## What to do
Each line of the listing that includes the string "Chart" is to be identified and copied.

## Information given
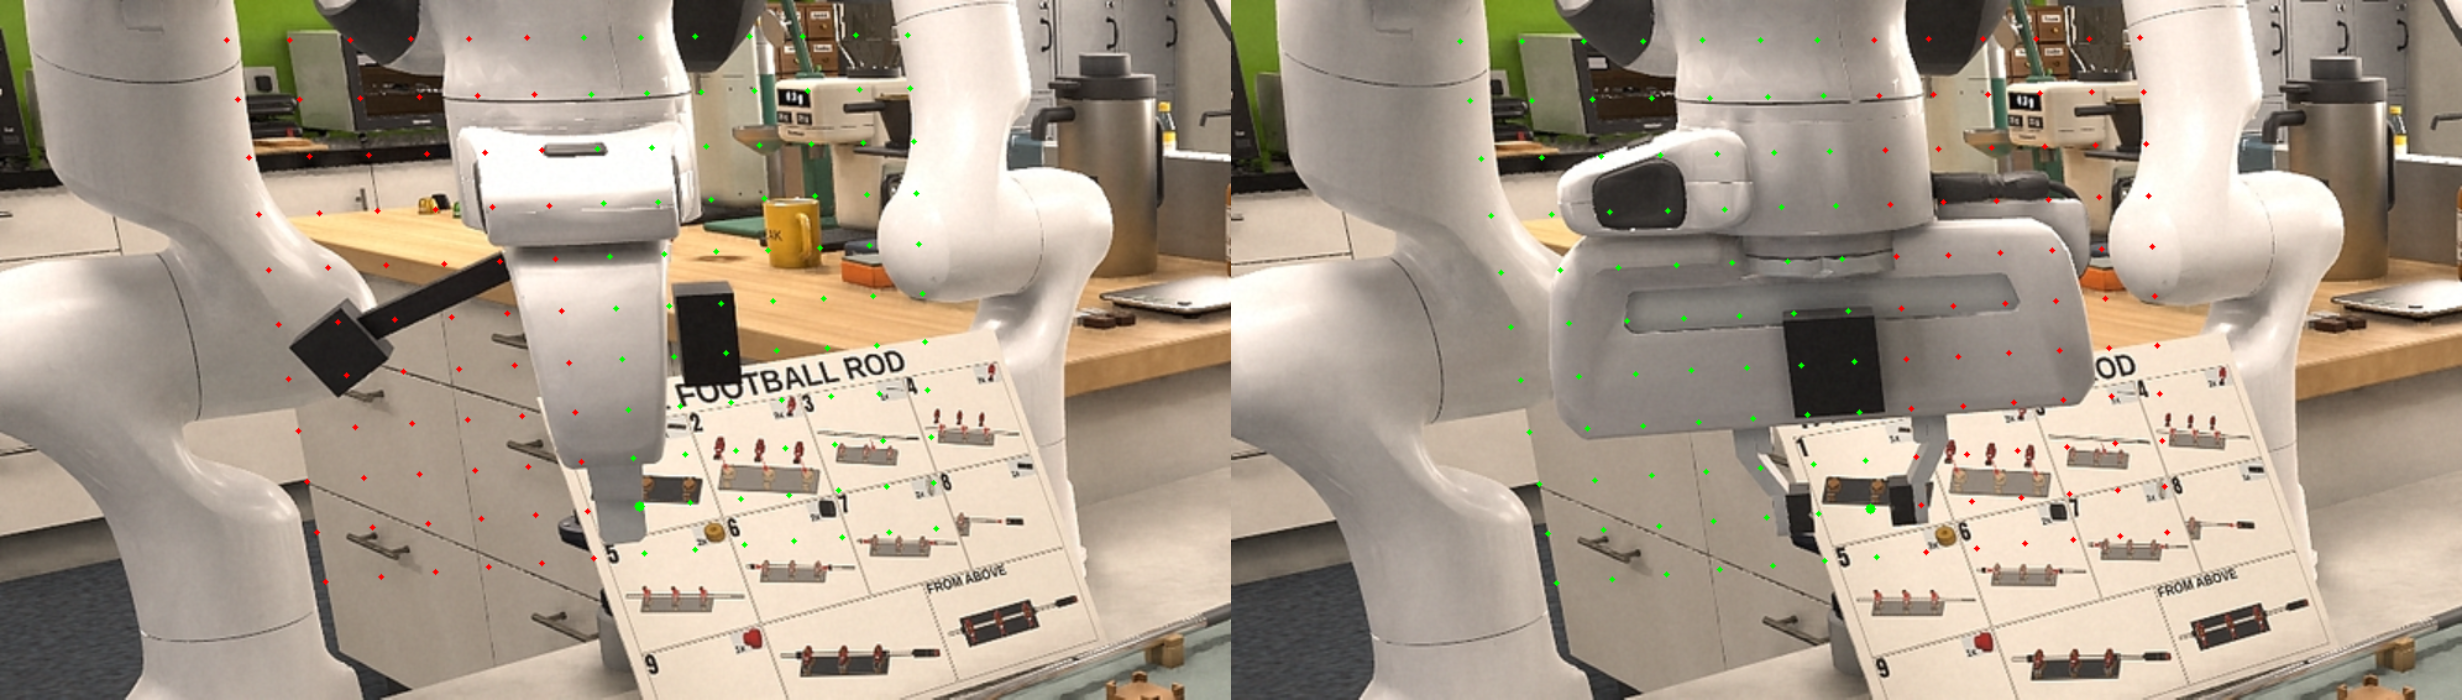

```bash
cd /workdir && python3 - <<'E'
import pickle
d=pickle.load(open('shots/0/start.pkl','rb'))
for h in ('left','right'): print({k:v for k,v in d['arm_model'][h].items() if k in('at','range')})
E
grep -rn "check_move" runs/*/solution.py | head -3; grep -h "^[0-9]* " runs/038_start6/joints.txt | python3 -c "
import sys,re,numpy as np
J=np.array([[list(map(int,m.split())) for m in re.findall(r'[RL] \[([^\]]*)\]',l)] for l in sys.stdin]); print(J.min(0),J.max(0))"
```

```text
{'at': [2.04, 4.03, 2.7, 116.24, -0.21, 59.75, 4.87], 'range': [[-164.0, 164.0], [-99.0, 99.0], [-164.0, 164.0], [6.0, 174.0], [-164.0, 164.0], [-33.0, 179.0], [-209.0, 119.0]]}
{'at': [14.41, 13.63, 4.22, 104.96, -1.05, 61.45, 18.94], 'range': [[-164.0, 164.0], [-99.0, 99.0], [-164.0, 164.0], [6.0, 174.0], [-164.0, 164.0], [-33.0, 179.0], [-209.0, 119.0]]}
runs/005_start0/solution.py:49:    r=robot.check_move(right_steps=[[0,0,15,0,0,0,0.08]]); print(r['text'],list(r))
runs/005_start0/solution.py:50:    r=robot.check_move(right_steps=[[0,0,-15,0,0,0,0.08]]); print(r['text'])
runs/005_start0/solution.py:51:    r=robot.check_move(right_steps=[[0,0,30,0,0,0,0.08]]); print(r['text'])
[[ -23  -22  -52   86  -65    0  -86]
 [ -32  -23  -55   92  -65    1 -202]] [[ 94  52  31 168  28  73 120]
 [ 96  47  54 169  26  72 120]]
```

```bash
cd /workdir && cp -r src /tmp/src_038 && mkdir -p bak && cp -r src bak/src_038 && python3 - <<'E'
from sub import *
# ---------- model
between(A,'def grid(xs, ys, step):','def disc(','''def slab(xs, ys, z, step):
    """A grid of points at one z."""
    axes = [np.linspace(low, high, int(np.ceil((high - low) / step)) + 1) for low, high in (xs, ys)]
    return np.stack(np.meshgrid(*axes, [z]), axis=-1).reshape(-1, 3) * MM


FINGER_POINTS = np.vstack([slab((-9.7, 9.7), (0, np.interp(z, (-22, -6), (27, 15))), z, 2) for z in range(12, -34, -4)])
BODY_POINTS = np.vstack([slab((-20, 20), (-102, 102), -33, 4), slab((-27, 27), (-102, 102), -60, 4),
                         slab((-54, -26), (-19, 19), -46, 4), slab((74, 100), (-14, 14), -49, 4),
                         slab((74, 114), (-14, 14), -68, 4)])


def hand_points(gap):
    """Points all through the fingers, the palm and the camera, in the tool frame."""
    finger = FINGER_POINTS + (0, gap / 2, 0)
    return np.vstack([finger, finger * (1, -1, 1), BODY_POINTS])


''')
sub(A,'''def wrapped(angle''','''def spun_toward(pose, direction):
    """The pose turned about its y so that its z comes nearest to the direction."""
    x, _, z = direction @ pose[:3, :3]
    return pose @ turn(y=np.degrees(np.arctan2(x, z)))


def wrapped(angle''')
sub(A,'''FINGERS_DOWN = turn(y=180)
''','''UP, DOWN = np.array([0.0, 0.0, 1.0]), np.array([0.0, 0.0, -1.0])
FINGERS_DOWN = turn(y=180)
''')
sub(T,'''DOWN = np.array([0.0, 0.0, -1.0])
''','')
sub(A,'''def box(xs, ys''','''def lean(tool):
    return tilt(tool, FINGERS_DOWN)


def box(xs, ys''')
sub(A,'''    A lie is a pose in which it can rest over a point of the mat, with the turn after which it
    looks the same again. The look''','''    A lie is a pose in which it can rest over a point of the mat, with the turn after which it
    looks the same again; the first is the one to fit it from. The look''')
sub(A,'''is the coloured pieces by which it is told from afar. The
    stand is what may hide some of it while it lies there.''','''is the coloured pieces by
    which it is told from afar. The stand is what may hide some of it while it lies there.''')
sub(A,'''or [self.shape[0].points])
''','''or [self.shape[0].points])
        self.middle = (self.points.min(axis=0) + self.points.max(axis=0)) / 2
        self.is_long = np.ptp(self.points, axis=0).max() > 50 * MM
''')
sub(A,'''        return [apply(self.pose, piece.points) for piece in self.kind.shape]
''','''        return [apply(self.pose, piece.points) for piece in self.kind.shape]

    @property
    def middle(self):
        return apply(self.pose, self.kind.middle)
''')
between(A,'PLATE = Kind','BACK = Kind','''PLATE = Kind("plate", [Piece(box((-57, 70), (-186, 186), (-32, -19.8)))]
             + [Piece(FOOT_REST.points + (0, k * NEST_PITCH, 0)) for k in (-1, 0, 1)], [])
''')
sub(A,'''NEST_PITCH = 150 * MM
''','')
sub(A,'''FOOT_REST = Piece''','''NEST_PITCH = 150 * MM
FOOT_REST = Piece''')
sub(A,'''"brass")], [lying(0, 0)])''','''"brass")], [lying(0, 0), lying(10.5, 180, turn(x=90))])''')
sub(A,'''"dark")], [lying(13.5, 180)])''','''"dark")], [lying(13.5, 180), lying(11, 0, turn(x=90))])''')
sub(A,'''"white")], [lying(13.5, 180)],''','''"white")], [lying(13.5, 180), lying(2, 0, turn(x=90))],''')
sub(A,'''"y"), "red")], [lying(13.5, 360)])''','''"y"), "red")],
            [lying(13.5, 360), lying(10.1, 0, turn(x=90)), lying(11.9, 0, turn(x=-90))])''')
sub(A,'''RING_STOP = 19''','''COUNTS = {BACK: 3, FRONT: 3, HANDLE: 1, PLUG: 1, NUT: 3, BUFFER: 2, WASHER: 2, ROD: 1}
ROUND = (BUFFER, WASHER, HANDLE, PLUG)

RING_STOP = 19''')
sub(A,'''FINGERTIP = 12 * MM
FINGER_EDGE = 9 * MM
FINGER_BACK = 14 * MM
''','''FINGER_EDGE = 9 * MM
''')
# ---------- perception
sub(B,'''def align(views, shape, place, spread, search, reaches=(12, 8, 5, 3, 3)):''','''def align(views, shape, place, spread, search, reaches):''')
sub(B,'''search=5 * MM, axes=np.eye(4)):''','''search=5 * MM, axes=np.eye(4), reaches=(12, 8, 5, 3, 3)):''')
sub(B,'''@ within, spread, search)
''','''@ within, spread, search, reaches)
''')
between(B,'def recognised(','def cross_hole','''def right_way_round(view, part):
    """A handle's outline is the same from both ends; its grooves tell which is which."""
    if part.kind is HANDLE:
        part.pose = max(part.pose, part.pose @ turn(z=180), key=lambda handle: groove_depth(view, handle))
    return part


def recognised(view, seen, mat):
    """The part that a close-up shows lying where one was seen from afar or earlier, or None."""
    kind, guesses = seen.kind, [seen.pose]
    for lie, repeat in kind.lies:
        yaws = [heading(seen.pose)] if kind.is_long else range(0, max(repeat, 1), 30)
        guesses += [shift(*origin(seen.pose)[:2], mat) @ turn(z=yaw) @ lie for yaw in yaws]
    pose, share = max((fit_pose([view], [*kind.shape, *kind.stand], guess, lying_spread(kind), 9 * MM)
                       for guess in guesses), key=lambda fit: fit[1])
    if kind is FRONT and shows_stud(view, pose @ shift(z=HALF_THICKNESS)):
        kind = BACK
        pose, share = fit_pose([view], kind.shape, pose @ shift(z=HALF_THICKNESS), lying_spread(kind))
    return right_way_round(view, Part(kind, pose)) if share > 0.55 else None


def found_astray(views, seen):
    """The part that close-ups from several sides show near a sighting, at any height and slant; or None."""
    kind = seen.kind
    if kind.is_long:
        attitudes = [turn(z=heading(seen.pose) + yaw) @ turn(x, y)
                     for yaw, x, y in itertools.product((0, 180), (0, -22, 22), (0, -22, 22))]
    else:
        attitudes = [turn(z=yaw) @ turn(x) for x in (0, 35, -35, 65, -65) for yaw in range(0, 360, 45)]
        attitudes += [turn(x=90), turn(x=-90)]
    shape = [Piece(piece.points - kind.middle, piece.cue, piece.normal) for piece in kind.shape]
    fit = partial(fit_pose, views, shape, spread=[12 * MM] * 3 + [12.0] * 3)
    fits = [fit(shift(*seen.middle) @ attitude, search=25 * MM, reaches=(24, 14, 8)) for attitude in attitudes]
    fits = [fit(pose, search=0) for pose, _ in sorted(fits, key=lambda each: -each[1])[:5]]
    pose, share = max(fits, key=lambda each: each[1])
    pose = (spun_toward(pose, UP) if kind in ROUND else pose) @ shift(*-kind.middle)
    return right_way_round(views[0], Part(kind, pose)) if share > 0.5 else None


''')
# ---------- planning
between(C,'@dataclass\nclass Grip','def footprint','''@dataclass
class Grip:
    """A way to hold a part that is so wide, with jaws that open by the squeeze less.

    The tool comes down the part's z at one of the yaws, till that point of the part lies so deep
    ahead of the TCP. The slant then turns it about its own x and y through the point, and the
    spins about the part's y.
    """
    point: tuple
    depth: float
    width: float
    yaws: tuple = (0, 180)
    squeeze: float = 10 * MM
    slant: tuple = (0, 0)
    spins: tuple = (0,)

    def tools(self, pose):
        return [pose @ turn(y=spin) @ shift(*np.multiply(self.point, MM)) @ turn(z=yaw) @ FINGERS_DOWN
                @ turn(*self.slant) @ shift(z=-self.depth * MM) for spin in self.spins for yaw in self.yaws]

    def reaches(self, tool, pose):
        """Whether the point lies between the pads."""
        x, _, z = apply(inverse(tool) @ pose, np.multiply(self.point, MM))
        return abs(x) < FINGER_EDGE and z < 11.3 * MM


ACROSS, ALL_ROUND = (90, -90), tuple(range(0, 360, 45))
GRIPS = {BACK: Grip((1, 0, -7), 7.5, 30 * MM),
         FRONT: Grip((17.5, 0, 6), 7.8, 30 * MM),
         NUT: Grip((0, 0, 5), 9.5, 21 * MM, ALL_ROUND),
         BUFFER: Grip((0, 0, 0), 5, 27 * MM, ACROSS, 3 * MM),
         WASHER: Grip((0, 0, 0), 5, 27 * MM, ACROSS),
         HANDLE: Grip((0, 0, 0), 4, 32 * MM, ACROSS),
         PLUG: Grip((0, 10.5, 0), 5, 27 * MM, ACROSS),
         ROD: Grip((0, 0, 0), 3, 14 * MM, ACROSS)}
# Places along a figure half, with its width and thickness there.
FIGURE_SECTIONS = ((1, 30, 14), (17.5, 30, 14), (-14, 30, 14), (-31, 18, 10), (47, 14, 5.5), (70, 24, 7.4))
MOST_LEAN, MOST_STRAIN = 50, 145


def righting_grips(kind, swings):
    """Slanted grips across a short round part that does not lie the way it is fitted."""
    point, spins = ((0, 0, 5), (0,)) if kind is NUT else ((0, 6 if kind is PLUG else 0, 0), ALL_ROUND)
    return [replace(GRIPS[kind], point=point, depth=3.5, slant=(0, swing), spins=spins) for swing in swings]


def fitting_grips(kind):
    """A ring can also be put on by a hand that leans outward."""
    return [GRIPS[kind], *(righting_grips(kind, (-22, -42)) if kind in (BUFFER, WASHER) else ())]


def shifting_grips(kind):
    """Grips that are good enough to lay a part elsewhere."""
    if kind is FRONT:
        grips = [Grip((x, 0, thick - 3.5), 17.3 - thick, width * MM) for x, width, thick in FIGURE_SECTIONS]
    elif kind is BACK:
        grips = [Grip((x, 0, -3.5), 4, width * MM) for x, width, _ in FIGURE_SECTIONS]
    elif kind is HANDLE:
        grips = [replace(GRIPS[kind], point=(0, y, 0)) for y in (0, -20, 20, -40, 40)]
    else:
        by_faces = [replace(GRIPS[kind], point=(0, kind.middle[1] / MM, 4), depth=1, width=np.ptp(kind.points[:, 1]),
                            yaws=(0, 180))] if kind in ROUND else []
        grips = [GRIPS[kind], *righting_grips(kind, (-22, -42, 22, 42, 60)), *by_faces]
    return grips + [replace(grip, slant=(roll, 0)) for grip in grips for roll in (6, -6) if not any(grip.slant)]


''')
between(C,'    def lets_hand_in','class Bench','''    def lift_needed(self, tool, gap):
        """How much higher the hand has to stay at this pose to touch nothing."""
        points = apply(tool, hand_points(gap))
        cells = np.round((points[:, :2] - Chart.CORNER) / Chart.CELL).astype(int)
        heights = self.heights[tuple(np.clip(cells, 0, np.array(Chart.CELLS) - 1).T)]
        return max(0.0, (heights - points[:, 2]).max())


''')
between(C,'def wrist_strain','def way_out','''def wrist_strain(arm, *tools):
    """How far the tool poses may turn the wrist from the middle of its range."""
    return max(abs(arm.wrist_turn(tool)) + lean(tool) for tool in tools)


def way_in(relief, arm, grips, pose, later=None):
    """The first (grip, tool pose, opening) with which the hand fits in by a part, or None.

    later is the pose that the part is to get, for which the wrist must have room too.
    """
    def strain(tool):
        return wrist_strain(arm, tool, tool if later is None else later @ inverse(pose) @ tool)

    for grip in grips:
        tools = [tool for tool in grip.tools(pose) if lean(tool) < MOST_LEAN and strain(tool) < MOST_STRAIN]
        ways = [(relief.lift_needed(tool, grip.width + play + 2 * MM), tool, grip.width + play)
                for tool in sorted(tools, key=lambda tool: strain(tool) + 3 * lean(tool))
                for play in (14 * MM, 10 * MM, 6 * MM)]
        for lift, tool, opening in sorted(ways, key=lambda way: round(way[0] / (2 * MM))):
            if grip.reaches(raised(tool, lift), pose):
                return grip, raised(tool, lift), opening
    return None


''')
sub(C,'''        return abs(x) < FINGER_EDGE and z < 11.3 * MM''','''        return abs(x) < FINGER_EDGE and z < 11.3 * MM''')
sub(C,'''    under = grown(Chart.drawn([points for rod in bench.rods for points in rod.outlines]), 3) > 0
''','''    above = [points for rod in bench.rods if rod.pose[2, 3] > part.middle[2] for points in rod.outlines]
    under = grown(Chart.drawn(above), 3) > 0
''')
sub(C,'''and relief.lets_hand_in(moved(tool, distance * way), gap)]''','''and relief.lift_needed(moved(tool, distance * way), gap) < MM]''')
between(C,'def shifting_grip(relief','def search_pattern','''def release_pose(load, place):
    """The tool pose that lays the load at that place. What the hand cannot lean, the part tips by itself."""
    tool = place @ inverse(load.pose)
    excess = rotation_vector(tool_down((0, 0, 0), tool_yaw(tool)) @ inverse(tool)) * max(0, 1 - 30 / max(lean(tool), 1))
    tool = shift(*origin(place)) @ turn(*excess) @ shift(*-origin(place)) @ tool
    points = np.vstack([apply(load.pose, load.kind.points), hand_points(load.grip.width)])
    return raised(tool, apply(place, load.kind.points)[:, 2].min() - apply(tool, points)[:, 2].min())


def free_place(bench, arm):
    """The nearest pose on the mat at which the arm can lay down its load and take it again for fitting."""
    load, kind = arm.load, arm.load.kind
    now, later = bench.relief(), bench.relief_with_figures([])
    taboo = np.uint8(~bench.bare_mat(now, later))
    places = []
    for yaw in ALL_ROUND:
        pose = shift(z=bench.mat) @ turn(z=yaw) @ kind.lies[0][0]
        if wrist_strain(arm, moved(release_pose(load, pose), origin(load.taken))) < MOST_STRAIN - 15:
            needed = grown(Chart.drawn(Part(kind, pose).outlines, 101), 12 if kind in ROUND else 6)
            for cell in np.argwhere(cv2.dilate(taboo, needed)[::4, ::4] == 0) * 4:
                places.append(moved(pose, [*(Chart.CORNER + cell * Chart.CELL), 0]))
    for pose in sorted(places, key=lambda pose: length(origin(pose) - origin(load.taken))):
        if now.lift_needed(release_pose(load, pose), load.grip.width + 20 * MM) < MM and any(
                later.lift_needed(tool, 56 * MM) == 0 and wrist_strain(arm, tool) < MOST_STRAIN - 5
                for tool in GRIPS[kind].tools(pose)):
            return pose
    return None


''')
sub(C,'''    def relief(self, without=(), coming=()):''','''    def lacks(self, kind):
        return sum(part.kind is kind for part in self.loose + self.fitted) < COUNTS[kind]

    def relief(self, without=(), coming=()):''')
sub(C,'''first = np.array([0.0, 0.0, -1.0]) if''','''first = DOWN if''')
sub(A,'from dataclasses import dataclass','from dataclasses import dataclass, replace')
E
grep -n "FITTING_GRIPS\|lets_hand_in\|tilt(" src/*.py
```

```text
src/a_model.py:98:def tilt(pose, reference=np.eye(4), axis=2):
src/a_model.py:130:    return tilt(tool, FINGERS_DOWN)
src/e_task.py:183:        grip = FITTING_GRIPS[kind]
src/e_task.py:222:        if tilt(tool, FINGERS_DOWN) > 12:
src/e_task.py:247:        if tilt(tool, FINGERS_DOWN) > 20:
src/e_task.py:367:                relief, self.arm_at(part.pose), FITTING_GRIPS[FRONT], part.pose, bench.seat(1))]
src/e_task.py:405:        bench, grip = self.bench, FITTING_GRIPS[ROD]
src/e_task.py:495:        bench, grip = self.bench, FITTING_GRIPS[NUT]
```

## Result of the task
        cells = np.round((points[:, :2] - Chart.CORNER) / Chart.CELL).astype(int)
        heights = self.heights[tuple(np.clip(cells, 0, np.array(Chart.CELLS) - 1).T)]
sub(C,'''    under = grown(Chart.drawn([points for rod in bench.rods for points in rod.outlines]), 3) > 0
    under = grown(Chart.drawn(above), 3) > 0
            needed = grown(Chart.drawn(Part(kind, pose).outlines, 101), 12 if kind in ROUND else 6)
                places.append(moved(pose, [*(Chart.CORNER + cell * Chart.CELL), 0]))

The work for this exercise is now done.